Nutrition information per serving: 150 calories; 2 g fat; 18 g carbohydrate; 3 g fiber; 16 g protein.
All you need is:
1 pound extra lean or lean ground turkey
1 package quinoa, brown and red rice with flaxseed (about 2 cups cooked)
3 teaspoons ground cumin, divided
3 teaspoons chili powder, divided
3 teaspoons paprika, divided
1 teaspoon oregano, divided
1 red bell pepper, diced
1 yellow bell pepper, diced
1 small onion, diced
2 cloves garlic, minced
2 small tomatoes, seeded and chopped
1 lime, juiced, optional
kosher salt and ground black pepper, to taste
2 tablespoons cilantro, chopped, for garnish
All you do is:
Spray a large skillet with non-stick cooking spray and heat over medium-high heat.
Add ground turkey to skillet and season with salt and pepper.
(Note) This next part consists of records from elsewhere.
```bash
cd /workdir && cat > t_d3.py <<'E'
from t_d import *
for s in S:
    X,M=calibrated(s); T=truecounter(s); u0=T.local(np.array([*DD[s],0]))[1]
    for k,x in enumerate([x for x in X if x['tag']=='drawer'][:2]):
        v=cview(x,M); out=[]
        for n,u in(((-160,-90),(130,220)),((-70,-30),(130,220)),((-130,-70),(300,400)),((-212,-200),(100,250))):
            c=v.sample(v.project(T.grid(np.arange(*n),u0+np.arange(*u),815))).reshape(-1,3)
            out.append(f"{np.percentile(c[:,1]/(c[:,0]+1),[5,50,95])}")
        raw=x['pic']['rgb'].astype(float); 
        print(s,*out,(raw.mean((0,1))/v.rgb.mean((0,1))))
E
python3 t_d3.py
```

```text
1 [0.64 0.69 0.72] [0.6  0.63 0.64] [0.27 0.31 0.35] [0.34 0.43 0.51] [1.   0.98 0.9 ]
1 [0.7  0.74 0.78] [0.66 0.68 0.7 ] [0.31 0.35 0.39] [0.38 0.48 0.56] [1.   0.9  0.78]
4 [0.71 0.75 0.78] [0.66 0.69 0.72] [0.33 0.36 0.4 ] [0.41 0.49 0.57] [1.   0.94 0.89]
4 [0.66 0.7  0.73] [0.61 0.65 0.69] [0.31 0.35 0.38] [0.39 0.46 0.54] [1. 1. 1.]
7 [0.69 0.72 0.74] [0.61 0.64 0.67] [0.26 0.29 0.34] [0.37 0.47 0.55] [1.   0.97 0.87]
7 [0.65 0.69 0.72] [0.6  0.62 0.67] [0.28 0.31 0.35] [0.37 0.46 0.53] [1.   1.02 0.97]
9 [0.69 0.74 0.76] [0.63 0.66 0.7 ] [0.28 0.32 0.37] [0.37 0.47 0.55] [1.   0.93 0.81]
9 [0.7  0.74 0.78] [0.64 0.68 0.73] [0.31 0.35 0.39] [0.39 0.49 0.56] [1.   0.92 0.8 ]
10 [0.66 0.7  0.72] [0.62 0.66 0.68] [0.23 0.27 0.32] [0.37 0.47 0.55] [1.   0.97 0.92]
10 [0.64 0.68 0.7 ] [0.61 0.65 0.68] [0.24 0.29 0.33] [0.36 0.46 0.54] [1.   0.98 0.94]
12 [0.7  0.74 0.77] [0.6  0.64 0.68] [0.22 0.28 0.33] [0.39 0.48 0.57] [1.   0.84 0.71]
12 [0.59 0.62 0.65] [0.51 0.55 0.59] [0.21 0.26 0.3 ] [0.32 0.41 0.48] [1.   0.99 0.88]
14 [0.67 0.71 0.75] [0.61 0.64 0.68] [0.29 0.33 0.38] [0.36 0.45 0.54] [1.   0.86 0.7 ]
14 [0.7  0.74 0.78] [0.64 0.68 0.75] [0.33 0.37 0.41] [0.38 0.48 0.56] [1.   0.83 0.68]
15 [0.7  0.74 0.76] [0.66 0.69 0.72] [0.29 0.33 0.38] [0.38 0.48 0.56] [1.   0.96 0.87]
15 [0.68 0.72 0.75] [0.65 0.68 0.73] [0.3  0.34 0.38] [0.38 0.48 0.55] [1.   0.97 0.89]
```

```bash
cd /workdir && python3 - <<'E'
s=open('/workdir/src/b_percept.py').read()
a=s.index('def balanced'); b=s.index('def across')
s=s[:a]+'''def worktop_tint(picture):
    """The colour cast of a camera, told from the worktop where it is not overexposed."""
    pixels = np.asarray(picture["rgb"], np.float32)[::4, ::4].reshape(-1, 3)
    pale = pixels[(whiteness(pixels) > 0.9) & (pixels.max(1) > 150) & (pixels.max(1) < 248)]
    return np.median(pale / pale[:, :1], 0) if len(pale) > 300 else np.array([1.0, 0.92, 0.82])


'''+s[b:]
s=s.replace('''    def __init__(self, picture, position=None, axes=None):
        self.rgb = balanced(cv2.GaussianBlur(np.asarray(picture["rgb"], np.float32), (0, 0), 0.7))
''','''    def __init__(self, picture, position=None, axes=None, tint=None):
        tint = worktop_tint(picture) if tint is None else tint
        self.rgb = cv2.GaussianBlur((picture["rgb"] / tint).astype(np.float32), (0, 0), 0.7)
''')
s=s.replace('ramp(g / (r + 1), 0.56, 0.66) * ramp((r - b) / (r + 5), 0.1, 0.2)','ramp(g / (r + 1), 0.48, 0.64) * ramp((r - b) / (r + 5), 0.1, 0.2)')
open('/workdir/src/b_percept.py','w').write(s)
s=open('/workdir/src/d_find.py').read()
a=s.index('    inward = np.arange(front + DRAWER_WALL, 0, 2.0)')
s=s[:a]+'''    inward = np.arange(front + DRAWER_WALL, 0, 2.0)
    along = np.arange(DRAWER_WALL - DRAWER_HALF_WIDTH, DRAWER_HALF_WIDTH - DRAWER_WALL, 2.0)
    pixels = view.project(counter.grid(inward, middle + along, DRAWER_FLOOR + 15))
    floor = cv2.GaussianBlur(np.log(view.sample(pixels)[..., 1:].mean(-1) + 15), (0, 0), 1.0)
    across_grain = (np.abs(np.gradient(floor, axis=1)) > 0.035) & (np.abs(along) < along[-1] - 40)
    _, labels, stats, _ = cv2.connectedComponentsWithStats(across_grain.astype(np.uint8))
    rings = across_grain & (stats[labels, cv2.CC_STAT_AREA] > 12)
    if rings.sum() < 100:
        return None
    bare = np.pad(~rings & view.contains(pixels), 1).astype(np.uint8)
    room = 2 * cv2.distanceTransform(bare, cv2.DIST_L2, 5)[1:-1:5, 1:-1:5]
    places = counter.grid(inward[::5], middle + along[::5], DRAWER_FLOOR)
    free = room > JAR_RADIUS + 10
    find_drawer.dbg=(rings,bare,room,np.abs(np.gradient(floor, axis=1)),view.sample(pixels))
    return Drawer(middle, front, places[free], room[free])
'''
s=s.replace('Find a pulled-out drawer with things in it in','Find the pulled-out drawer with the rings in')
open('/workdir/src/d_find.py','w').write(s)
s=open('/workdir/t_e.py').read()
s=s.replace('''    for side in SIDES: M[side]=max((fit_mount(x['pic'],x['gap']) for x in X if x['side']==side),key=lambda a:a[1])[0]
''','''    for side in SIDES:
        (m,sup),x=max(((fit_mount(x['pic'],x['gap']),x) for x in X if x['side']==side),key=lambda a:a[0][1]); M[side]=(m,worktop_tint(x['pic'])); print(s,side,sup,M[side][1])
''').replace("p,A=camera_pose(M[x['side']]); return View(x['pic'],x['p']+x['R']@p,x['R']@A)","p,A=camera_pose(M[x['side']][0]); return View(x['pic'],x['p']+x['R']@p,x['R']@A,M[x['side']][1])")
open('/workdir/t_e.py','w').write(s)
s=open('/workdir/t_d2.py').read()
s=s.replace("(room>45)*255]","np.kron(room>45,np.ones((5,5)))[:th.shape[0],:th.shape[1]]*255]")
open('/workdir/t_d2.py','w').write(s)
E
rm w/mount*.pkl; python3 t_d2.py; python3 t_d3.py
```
Brown, stirring occasionally.
While turkey browns, cook the quinoa, brown and red rice with flaxseed for 90 seconds in the microwave and according to package instructions.
When turkey is browned, add 2 teaspoons cumin, 2 teaspoons chili powder, 2 teaspoons paprika and 1/2 teaspoon oregano. Stir to combine.
Remove turkey from skillet and set aside on a plate.
Spray skillet with non-stick cooking spray and add the peppers and onion. Cook approximately 3 to 5 minutes until soft. Add garlic, tomatoes and the remaining seasonings. Stir and cook about 2 minutes or until all vegetables have softened.
Add the turkey and quinoa, brown and red rice with flaxseed blend to the vegetables.
Squeeze the lime over the mixture and stir all together. Season to taste with salt and pepper. Garnish with chopped cilantro and serve.